In the summer of 2020, I interned at the Laboratory for Analytic Sciences (LAS). LAS is a research organization, run as a partnership between North Carolina State University and the National Security Agency.

I ran my own project which focued on figuring out how to improve the process of extracting important information from large collections of documents. I frst performed a series of experiments involving training various machine learning models on datasets of categorized documents, to see if it was possible to predict which documents a person would find important. I found that it could be done with high accuracy using large neural networks, but the model training was too slow for any interactive system.

I approached the problem as a classification task. A user presented with a huge dump of documents will want to separate them into two categories: important or unimportant. As the user works through the documents, they will be able to easily label them, and a ML model can be used to learn the distinction.

My final solution made use of two important techniques. First, it used a XGBoost model to do real-time active learning1 with the user. The model can be trained quickly to achieve reasonable performance, so the documents presented to the user to label can be updated often. This is important for maximizing the knowledge gained by each document. Second, a large neural network was trained in the background to provide the most accurate predictions. Since the training process for this model was slow, it was not suitable for real-time feedback, but it was important to update the application with high-accuracy predictions every so often.
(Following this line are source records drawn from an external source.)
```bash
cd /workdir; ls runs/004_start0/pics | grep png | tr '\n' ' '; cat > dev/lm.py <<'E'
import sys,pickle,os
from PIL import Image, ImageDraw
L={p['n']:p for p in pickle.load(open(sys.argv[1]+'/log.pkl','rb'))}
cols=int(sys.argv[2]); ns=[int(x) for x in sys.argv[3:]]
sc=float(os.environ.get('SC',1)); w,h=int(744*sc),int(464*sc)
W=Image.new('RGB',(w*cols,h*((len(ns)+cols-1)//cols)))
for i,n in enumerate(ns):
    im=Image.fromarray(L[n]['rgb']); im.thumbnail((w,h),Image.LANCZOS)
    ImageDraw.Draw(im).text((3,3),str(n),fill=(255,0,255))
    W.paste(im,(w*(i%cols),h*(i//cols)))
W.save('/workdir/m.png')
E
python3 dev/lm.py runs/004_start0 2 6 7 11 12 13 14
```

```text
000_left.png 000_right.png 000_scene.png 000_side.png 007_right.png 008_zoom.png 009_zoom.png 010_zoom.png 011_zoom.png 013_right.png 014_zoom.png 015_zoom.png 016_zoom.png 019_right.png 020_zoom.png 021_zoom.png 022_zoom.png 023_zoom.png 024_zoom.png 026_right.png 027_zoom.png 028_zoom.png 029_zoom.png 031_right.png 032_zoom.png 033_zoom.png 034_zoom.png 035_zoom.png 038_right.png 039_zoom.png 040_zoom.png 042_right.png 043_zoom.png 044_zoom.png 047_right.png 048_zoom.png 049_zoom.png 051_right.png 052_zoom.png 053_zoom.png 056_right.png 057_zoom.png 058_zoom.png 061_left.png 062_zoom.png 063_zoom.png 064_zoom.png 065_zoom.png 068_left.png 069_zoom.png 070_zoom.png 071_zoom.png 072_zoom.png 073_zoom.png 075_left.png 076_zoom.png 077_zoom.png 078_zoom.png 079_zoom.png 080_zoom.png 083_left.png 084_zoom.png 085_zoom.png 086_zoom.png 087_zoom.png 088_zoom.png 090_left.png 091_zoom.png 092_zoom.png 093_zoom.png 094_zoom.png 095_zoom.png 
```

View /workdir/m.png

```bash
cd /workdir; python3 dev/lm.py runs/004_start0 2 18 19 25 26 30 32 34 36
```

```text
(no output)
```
For any AI-powered service with non-technical users, it is important for the process to be interpretable as possible. To promote interpretablity, I did two key things. First, I embedded each document as a 2D vector, and plotted them as shown above. I then color-coded the points as to whether the models thought the document was important or not. This allows the user to visually interpret the model’s predictions. Second, I extracted the words the models most closely associated with important documents. This can demonstrate why the models think certain documents are important.

1Active learning is a process where the model being trained suggests data-points for the human to label. By labeling points where the model is unsure, it has been shown that models can achieve the same accuracy for much less data.